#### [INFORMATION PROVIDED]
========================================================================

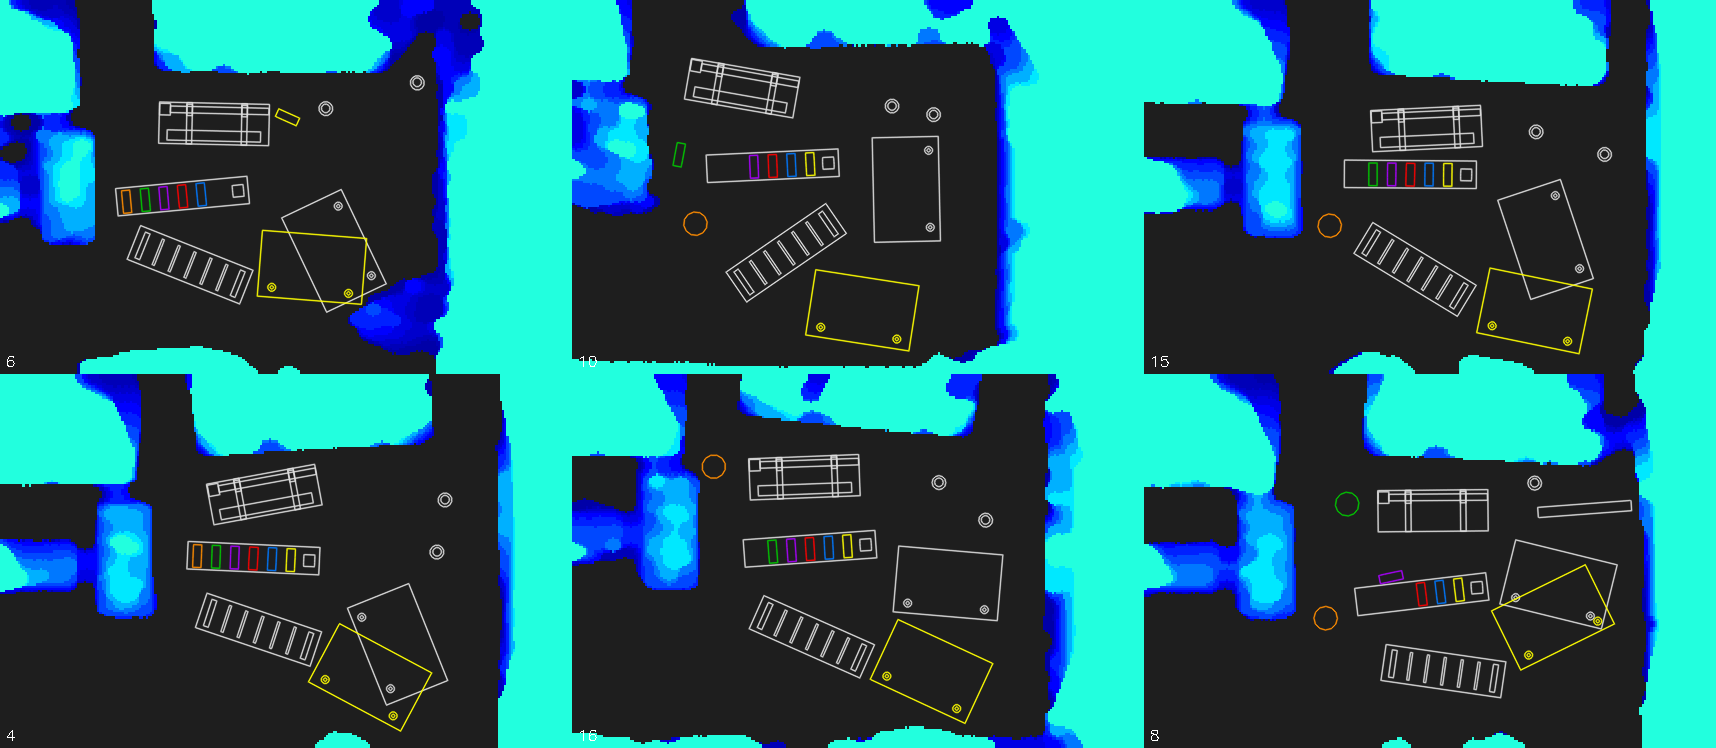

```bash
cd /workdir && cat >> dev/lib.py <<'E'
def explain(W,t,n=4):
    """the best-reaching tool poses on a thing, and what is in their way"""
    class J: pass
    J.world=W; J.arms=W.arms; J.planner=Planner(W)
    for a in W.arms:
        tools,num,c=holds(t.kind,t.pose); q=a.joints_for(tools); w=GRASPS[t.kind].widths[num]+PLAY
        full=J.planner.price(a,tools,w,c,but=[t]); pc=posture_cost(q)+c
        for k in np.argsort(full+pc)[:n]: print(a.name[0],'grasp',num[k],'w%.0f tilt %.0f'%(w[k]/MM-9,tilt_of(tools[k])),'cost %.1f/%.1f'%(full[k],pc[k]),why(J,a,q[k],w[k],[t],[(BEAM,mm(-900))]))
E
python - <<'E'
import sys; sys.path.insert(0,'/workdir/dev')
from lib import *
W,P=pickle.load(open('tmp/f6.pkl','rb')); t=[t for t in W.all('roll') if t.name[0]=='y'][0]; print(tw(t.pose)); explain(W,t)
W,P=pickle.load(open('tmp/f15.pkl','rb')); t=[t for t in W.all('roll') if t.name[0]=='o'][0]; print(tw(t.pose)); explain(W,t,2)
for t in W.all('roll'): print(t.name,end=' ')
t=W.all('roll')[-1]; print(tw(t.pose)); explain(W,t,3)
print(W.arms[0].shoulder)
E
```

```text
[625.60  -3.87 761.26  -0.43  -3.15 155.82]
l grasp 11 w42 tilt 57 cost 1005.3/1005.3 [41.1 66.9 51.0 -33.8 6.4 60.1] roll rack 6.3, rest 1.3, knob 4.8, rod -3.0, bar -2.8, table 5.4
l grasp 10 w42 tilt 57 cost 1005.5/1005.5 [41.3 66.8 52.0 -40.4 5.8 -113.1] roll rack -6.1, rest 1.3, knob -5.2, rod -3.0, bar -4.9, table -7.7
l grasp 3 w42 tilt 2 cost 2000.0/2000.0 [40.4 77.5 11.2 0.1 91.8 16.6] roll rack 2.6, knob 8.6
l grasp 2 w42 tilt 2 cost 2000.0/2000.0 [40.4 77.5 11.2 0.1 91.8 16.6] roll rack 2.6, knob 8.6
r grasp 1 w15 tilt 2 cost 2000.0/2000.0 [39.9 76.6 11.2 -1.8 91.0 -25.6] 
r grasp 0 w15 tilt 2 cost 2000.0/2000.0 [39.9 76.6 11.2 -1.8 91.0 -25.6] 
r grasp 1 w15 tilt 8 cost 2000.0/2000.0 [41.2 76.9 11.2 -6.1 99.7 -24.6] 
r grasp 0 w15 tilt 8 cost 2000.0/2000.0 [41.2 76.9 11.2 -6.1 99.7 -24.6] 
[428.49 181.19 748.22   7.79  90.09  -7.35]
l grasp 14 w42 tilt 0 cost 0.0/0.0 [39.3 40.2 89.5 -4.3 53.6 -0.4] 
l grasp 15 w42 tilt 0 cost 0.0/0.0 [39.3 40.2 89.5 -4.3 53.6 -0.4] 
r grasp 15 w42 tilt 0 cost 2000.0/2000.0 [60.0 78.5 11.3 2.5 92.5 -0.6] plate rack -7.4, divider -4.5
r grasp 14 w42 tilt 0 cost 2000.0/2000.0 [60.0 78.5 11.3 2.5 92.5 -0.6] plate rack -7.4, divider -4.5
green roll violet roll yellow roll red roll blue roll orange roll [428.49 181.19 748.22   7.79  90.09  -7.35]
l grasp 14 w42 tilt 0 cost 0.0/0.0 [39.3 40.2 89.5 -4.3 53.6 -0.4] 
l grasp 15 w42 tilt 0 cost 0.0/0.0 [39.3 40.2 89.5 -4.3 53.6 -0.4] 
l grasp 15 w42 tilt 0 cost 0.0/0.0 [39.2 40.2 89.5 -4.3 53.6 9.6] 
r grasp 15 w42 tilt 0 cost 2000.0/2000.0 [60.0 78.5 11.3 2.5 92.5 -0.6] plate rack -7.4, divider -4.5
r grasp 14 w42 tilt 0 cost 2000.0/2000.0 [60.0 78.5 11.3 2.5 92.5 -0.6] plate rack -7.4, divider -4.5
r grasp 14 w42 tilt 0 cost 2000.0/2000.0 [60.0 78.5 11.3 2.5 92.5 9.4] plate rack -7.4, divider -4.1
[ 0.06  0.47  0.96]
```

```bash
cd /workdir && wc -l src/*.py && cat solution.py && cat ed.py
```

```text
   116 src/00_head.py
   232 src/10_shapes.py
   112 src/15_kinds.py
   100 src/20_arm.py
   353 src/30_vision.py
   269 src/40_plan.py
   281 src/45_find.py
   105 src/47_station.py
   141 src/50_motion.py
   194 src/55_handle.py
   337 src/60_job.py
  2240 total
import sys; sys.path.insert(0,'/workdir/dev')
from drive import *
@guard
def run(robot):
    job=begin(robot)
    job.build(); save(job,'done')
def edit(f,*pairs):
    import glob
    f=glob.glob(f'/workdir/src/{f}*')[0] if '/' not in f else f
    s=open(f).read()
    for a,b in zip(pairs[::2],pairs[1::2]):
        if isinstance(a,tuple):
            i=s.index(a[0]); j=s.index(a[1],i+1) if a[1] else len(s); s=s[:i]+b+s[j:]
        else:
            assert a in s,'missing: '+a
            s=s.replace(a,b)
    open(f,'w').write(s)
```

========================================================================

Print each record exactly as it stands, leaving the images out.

```bash
cd /workdir && cat >> dev/lib.py <<'E'
def explain(W,t,n=4):
    """the best-reaching tool poses on a thing, and what is in their way"""
    class J: pass
    J.world=W; J.arms=W.arms; J.planner=Planner(W)
    for a in W.arms:
        tools,num,c=holds(t.kind,t.pose); q=a.joints_for(tools); w=GRASPS[t.kind].widths[num]+PLAY
        full=J.planner.price(a,tools,w,c,but=[t]); pc=posture_cost(q)+c
        for k in np.argsort(full+pc)[:n]: print(a.name[0],'grasp',num[k],'w%.0f tilt %.0f'%(w[k]/MM-9,tilt_of(tools[k])),'cost %.1f/%.1f'%(full[k],pc[k]),why(J,a,q[k],w[k],[t],[(BEAM,mm(-900))]))
E
python - <<'E'
import sys; sys.path.insert(0,'/workdir/dev')
from lib import *
W,P=pickle.load(open('tmp/f6.pkl','rb')); t=[t for t in W.all('roll') if t.name[0]=='y'][0]; print(tw(t.pose)); explain(W,t)
W,P=pickle.load(open('tmp/f15.pkl','rb')); t=[t for t in W.all('roll') if t.name[0]=='o'][0]; print(tw(t.pose)); explain(W,t,2)
for t in W.all('roll'): print(t.name,end=' ')
t=W.all('roll')[-1]; print(tw(t.pose)); explain(W,t,3)
print(W.arms[0].shoulder)
E
```

```text
[625.60  -3.87 761.26  -0.43  -3.15 155.82]
l grasp 11 w42 tilt 57 cost 1005.3/1005.3 [41.1 66.9 51.0 -33.8 6.4 60.1] roll rack 6.3, rest 1.3, knob 4.8, rod -3.0, bar -2.8, table 5.4
l grasp 10 w42 tilt 57 cost 1005.5/1005.5 [41.3 66.8 52.0 -40.4 5.8 -113.1] roll rack -6.1, rest 1.3, knob -5.2, rod -3.0, bar -4.9, table -7.7
l grasp 3 w42 tilt 2 cost 2000.0/2000.0 [40.4 77.5 11.2 0.1 91.8 16.6] roll rack 2.6, knob 8.6
l grasp 2 w42 tilt 2 cost 2000.0/2000.0 [40.4 77.5 11.2 0.1 91.8 16.6] roll rack 2.6, knob 8.6
r grasp 1 w15 tilt 2 cost 2000.0/2000.0 [39.9 76.6 11.2 -1.8 91.0 -25.6] 
r grasp 0 w15 tilt 2 cost 2000.0/2000.0 [39.9 76.6 11.2 -1.8 91.0 -25.6] 
r grasp 1 w15 tilt 8 cost 2000.0/2000.0 [41.2 76.9 11.2 -6.1 99.7 -24.6] 
r grasp 0 w15 tilt 8 cost 2000.0/2000.0 [41.2 76.9 11.2 -6.1 99.7 -24.6] 
[428.49 181.19 748.22   7.79  90.09  -7.35]
l grasp 14 w42 tilt 0 cost 0.0/0.0 [39.3 40.2 89.5 -4.3 53.6 -0.4] 
l grasp 15 w42 tilt 0 cost 0.0/0.0 [39.3 40.2 89.5 -4.3 53.6 -0.4] 
r grasp 15 w42 tilt 0 cost 2000.0/2000.0 [60.0 78.5 11.3 2.5 92.5 -0.6] plate rack -7.4, divider -4.5
r grasp 14 w42 tilt 0 cost 2000.0/2000.0 [60.0 78.5 11.3 2.5 92.5 -0.6] plate rack -7.4, divider -4.5
green roll violet roll yellow roll red roll blue roll orange roll [428.49 181.19 748.22   7.79  90.09  -7.35]
l grasp 14 w42 tilt 0 cost 0.0/0.0 [39.3 40.2 89.5 -4.3 53.6 -0.4] 
l grasp 15 w42 tilt 0 cost 0.0/0.0 [39.3 40.2 89.5 -4.3 53.6 -0.4] 
l grasp 15 w42 tilt 0 cost 0.0/0.0 [39.2 40.2 89.5 -4.3 53.6 9.6] 
r grasp 15 w42 tilt 0 cost 2000.0/2000.0 [60.0 78.5 11.3 2.5 92.5 -0.6] plate rack -7.4, divider -4.5
r grasp 14 w42 tilt 0 cost 2000.0/2000.0 [60.0 78.5 11.3 2.5 92.5 -0.6] plate rack -7.4, divider -4.5
r grasp 14 w42 tilt 0 cost 2000.0/2000.0 [60.0 78.5 11.3 2.5 92.5 9.4] plate rack -7.4, divider -4.1
[ 0.06  0.47  0.96]
```

```bash
cd /workdir && wc -l src/*.py && cat solution.py && cat ed.py
```

```text
   116 src/00_head.py
   232 src/10_shapes.py
   112 src/15_kinds.py
   100 src/20_arm.py
   353 src/30_vision.py
   269 src/40_plan.py
   281 src/45_find.py
   105 src/47_station.py
   141 src/50_motion.py
   194 src/55_handle.py
   337 src/60_job.py
  2240 total
import sys; sys.path.insert(0,'/workdir/dev')
from drive import *
@guard
def run(robot):
    job=begin(robot)
    job.build(); save(job,'done')
def edit(f,*pairs):
    import glob
    f=glob.glob(f'/workdir/src/{f}*')[0] if '/' not in f else f
    s=open(f).read()
    for a,b in zip(pairs[::2],pairs[1::2]):
        if isinstance(a,tuple):
            i=s.index(a[0]); j=s.index(a[1],i+1) if a[1] else len(s); s=s[:i]+b+s[j:]
        else:
            assert a in s,'missing: '+a
            s=s.replace(a,b)
    open(f,'w').write(s)
```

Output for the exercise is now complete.